Besonders hart trifft es die Pensionäre. Während für die aktiven Dienstkräfte im März 2022 die sog. „Coronaprämie“ gezahlt wurde, erhalten die Pensionäre (und die zum gesetzlichen Stichtag nicht im Dienst befindlichen Kolleginnen und Kollegen) von Januar 2021 bis Dezember 2022 keinen Teuerungsausgleich.
„Starken Tobak“ enthält der Gesetzesentwurf bei den familienbezogenen Bestandteilen. Sowohl die in den unteren Besoldungsgruppen der A-Besoldung gewährten Erhöhungsbeträge auf den Familienzuschlag für das erste und zweite Kind wie die Familienzuschläge für kinderreiche Familien werden – nachdem sie erst zum 1. Januar 2021 erhöht worden waren – nunmehr erheblich abgesenkt.
Im Ergebnis erhalten Kolleginnen und Kollegen mit mehr als zwei Kindern ab Dezember 2022 eine Alimentationskürzung für die Kinder.
Die Begründung für diesen Rückwärtssalto des Gesetzgebers ist äußerst dürftig.
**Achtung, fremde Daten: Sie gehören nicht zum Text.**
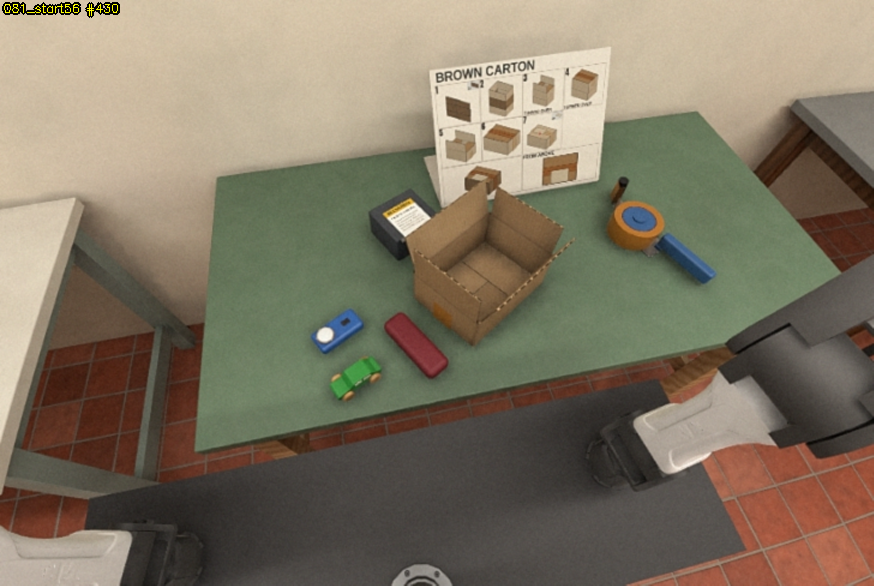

Zwar nehme der Familienzuschlag als Besoldungsleistung mit alimentativem Charakter grundsätzlich an der linearen Erhöhung der Bezüge teil, dies gelte jedoch nur für den Familienzuschlag der Stufen 1 bis 3. Der Familienzuschlag der Stufe 4 sowie der Stufe 5 und höher werde auf Grundlage des Beschlusses 2 BvL 6/17 u.a. des BVerfG vom 4. Mai 2020 gesondert festgelegt.
Der Gesetzesentwurf geht von einem zusätzlichen Bedarf für das dritte Kind i.H.v. 441,64 EUR netto und von 366,07 EUR netto für jedes weitere Kind aus. Die Verminderung der Bruttobeträge sei aufgrund von Änderungen im Steuerrecht zulässig. Ausweislich der Gesetzesbegründung seien für die Ermittlung des hierfür brutto zu gewährenden Familienzuschlags die Dienstbezüge einer nach B 5 besoldeten Dienstkraft zu Grunde gelegt worden, was dazu führe, dass Dienstkräfte in den unteren Besoldungsgruppen auf Grund des im Vergleich geringeren Steuersatzes netto deutlich mehr als den ermittelten Mindestbetrag zur Verfügung hätten, die zusätzlichen Nettobedarfe aber in allen Besoldungsgruppen erreicht würden.
Die inhaltliche Richtigkeit der Berechnungen der Finanzverwaltung konnten wir noch nicht abschließend prüfen, werden hierzu aber noch Stellung nehmen. Ebenso wird zu prüfen sein, ob die Absenkung der Familienzuschläge unter dem Aspekt des relativen Normbestandsschutzes Bestand haben kann. Auch jenseits der verfassungsrechtlich gebotenen Mindestalimentation genießt die Alimentation nämlich Schutz. Der Gesetzgeber darf Kürzungen oder andere Einschnitte in die Bezüge nur vornehmen, wenn dies aus sachlichen Gründen gerechtfertigt ist. Ob die Neuberechnung der Steuerbelastungen, d.h. das Zurückrechnen auf die zu gewährende Bruttoalimenation, willkürlich verändert werden kann, scheint fraglich. Zumal der Bundesgesetzgeber mit der Änderung des Steuerrechts wohl eine Entlastung größerer Familien für angezeigt hielt. Das Bemühen, Ausgaben zu sparen, kann jedenfalls nicht als ausreichende Legitimation für eine Kürzung der Besoldung angesehen werden. Auch hierzu werden wir noch gesondert Stellung nehmen.